You should also notice that N only satisfies 5 if it ends with 2 or 7. Since we know n starts with 22 we can just keep adding 7s to it (to keep 7's remainder) until we hit a number that ends in 2 or 7 to satisfy 5 (7s already satisfied since we kept adding 7s to it). after getting the next one you can then divide it out and find how many "35 number gaps" there are. _________________

is it B? I see that the first N is 22 that satisfies the criteria. Then 35 values later 57 satisfies and so on... multiplying 35 X 22 we get 770 and adding the 22 from the beginning we have 23 Ns

I see how u get 22, 57 (most likely just by guessing) but I am not able to follow your logic how u find the formula, where u multiply 35 by 22, and get 770 adding 22 u get 23Ns? Can u explain please in detail? Thank u _________________

is it B? I see that the first N is 22 that satisfies the criteria. Then 35 values later 57 satisfies and so on... multiplying 35 X 22 we get 770 and adding the 22 from the beginning we have 23 Ns

I see how u get 22, 57 (most likely just by guessing) but I am not able to follow your logic how u find the formula, where u multiply 35 by 22, and get 770 adding 22 u get 23Ns? Can u explain please in detail? Thank u

well we start with 22. Now we need to find the next number that ends in 2 or 7 to satisfy 5's criteria. Since 22 already has remainder of 1 for 7 all we need to do is add 7 to it to find the next number ends in 2 or 7. After finding that number (57) we see the gap is 35. it will keep being 35 since the remainder will keep switching like before until the next N is found. since we know the "gap" is 35 then we multiply by 22( the lowest possible answer) to get 770. Since we know the value starts at 22 and 792 is only a few behind 800 so we stop there. You could also see it as : 22 + 35*x = 800 and find the value that way but I was lazy and used the answer choices (plus it is pretty easy to do 35*22 on the fly). It is probably no coincidence that the gap is 5 X 7 (both values in question are in it) but the number property escapes me so i dont want to feed you the wrong info. But even without it you can get to the 2nd value pretty quick and notice the pattern (can add another 35 to it to double check i guess...). _________________

I think you are right. It is not a coincidence that you add 35, which is LCM(5,7). I think the following might explain why LCM should be the gap between the numbers. We have two equations: n=5X+2 n=7y+1 To find the next number, so that n=5*integer+2, the multiple of 5 should be added to the previous number: n+5k=5x+5k+2=5*(x+k)+2. So, the new number still has a remainder of 2 when divided by 5. By the same logic, a multiple of 7 should be added to leave a remainder of 1 when divided by 7. It seems to me that if you add a multiple of a divisor to a dividend, a remainder is unchanged when a new number (dividend plus a multiple of divisor) is divided by the same divisor. To leave a remainder of 2 when divided by 5 and a remainder of 1 when divided by 7, a multiple of both 5 and 7 should be added. Since we are asked to find the maximum, we should add the smallest multiple - LCM: n1=22 n2=n1+35 n3=n2+35 etc...

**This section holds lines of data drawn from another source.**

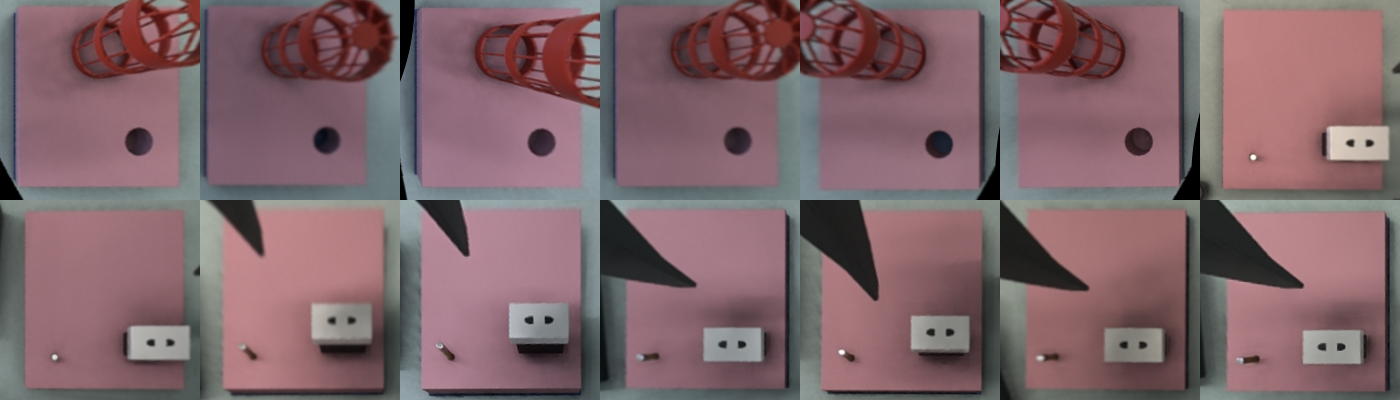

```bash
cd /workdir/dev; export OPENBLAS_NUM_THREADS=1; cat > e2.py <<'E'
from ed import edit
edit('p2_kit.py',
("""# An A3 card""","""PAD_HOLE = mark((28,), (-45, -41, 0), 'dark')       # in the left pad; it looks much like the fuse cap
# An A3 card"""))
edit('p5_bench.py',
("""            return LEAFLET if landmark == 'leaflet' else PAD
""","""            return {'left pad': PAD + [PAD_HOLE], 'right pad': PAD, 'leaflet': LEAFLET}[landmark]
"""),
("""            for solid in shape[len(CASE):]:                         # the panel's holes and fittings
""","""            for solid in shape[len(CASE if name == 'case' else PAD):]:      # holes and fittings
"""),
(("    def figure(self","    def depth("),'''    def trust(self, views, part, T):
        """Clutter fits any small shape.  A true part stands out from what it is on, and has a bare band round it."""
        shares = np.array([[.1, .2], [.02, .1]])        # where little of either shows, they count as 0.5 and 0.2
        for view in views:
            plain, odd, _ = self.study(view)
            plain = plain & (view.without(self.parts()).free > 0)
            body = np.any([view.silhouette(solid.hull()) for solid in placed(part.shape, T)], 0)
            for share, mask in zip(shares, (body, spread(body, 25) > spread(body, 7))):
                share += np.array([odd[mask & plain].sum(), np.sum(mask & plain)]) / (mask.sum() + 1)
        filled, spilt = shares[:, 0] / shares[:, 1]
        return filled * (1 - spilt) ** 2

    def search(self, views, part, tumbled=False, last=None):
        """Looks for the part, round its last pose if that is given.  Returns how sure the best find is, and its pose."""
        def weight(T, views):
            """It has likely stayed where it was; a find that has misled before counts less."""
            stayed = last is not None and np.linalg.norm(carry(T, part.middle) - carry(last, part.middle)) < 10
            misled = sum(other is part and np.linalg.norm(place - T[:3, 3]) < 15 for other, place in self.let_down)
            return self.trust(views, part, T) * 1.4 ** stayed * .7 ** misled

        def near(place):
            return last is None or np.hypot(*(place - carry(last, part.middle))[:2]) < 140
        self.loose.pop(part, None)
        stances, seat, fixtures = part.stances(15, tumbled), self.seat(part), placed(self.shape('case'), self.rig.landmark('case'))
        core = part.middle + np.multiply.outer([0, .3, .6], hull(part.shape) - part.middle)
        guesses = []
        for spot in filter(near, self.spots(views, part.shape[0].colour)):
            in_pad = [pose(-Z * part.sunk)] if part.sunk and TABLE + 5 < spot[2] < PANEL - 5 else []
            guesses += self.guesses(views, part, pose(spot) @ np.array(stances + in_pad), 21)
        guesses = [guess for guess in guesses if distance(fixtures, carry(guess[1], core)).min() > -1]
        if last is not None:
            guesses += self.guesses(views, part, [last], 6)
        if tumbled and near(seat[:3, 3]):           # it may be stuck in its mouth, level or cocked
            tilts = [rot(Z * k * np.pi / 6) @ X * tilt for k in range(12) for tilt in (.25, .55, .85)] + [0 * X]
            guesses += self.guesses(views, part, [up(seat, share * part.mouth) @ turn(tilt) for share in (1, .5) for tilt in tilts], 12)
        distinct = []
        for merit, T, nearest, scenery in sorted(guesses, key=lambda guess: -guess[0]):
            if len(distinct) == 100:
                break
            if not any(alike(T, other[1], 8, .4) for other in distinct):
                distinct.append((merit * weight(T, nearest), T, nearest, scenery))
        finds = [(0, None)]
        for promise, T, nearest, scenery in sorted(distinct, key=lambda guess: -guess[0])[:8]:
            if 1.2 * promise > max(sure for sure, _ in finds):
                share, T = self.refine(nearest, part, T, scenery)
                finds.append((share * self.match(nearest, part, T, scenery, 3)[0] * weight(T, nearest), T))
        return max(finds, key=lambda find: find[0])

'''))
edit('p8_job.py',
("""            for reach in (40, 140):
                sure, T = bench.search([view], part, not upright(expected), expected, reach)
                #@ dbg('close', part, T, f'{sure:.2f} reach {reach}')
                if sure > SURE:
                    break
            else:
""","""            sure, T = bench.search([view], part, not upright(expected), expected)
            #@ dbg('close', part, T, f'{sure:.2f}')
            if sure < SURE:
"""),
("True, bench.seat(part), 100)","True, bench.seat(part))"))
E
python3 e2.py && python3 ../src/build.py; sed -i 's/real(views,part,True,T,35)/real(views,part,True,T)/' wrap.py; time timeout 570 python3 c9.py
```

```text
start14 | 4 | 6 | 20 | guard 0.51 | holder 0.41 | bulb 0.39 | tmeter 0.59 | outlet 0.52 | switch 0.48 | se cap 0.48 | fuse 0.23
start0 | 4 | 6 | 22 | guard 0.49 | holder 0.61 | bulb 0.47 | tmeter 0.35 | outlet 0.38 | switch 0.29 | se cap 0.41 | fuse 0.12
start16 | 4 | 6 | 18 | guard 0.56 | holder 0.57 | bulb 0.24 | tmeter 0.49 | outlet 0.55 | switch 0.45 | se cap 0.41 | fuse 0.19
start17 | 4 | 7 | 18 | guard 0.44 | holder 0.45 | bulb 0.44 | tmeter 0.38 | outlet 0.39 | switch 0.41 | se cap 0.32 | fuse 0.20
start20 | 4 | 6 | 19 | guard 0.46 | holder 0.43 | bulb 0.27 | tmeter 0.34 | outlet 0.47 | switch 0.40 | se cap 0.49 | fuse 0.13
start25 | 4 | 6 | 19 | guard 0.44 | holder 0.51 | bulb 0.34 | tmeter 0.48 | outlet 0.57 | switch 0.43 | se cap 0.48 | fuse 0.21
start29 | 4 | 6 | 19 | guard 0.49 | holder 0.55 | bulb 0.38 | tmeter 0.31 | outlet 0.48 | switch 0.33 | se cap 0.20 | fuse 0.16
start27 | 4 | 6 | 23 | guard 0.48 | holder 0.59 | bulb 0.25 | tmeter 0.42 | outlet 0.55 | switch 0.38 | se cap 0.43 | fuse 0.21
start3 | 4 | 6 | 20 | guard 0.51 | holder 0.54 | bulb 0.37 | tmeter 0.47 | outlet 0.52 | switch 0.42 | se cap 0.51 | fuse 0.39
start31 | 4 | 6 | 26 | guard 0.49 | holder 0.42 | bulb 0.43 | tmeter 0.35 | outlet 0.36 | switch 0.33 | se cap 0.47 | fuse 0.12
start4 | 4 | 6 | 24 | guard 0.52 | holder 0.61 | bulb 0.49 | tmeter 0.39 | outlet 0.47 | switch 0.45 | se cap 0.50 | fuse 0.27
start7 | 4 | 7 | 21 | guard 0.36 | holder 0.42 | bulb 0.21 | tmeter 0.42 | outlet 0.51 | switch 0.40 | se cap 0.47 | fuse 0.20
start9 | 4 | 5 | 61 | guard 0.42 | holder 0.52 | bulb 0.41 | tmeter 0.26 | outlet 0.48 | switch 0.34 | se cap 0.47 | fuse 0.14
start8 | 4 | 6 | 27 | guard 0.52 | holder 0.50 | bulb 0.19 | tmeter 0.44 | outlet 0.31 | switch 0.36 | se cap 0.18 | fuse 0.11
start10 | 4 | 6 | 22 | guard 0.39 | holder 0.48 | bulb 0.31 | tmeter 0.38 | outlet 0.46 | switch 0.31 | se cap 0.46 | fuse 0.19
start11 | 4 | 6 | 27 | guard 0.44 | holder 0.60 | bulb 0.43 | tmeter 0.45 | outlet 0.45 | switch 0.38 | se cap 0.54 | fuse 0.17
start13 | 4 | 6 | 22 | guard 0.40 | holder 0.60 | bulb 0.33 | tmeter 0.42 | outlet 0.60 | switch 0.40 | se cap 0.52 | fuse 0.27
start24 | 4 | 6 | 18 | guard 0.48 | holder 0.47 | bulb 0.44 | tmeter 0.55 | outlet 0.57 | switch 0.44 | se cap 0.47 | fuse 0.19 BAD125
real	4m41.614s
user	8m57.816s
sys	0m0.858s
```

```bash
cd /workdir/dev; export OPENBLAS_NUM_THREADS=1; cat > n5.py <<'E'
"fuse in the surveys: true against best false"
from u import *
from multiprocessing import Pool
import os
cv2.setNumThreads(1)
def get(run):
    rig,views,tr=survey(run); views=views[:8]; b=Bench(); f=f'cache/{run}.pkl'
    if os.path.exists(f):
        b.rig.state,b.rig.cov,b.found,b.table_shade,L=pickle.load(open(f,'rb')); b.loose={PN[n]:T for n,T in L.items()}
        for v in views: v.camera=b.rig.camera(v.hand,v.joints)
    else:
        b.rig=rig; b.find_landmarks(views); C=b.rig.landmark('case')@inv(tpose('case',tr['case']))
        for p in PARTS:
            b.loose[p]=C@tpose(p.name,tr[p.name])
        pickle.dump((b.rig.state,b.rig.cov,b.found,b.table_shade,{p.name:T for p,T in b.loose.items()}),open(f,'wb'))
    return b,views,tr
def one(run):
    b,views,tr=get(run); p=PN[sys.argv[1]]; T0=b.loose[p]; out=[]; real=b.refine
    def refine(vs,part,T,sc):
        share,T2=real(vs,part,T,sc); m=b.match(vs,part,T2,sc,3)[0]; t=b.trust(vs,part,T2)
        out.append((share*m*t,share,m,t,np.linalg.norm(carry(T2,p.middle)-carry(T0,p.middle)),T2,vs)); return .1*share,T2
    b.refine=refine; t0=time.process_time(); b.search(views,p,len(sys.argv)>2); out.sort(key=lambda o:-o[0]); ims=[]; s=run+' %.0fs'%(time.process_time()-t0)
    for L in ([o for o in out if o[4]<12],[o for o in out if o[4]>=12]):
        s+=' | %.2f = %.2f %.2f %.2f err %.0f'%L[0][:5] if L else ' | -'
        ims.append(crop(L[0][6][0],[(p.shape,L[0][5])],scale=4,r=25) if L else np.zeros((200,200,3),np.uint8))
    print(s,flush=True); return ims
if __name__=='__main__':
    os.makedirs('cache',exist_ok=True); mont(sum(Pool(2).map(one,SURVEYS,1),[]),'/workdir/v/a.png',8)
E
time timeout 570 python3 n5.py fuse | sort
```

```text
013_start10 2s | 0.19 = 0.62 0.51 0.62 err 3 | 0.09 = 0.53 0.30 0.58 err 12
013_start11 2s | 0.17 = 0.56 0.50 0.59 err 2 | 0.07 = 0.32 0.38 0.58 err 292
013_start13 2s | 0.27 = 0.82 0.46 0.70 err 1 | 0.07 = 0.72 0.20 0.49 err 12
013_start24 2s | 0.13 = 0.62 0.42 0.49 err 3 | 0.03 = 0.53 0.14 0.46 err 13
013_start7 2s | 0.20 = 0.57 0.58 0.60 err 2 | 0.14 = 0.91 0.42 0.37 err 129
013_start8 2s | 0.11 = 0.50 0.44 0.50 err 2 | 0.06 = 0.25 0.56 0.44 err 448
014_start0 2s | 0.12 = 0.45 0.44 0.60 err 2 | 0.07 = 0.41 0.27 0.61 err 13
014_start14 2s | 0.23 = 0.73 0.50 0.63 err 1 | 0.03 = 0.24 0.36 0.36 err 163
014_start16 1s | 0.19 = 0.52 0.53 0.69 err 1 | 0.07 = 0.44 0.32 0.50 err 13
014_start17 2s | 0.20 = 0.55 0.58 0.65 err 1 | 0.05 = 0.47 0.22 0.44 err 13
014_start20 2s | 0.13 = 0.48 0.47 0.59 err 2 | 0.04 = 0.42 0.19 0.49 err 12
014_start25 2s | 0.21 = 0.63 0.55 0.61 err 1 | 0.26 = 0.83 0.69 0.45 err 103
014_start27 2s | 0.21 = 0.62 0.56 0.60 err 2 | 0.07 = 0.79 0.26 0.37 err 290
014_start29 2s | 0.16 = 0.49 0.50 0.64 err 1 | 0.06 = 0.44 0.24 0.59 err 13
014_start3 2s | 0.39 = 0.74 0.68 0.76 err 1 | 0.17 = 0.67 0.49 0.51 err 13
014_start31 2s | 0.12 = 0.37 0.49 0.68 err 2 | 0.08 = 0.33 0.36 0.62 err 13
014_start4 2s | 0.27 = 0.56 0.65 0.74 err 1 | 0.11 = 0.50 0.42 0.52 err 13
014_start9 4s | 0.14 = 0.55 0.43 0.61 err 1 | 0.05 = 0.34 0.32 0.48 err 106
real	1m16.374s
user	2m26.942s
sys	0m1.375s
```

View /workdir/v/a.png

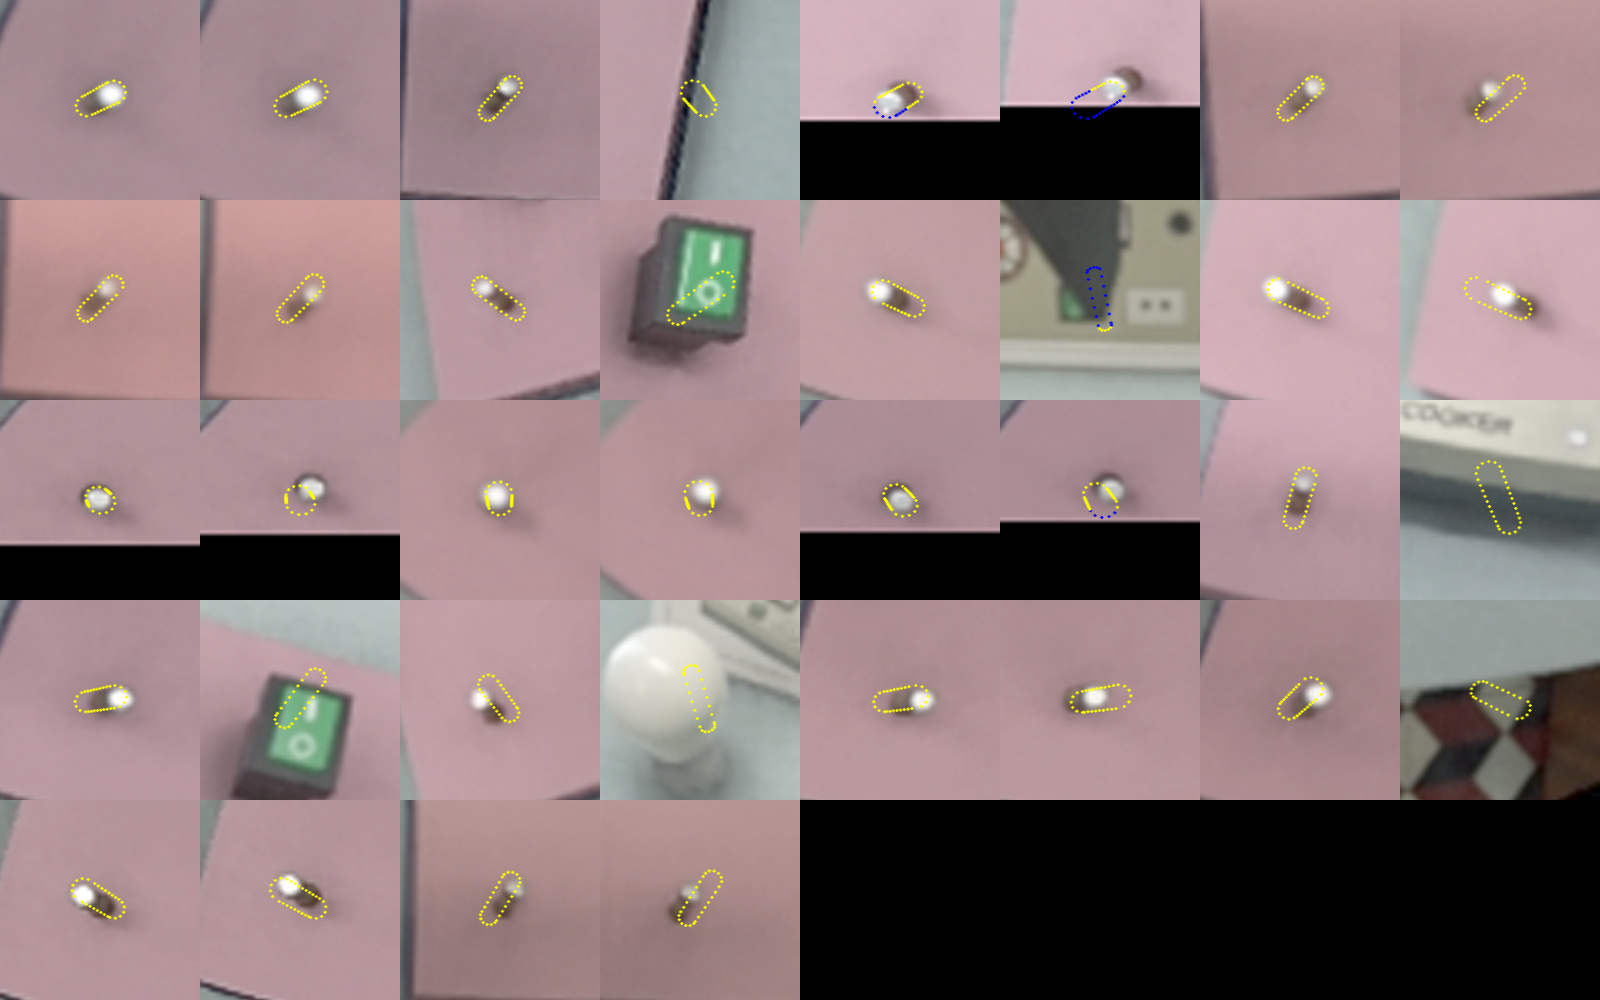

When n is divided by 5 the remainder is 2. When n is divided by 7 the remainder is 1. If n is less than 800 , how many values of n are possible?

a)22 b)23 c)24 d)25 e)26

is it B? I see that the first N is 22 that satisfies the criteria. Then 35 values later 57 satisfies and so on... multiplying 35 X 22 we get 770 and adding the 22 from the beginning we have 23 Ns

You should also notice that N only satisfies 5 if it ends with 2 or 7. Since we know n starts with 22 we can just keep adding 7s to it (to keep 7's remainder) until we hit a number that ends in 2 or 7 to satisfy 5 (7s already satisfied since we kept adding 7s to it). after getting the next one you can then divide it out and find how many "35 number gaps" there are.

I came up with 35 as well after writing it out. No way I could ever do this in 2min.

Interestingly after coming up with 35... and plowing through to the answer I get 23. An easier way... that may work (not sure whether its full proof). 800/35= 22.857=~23...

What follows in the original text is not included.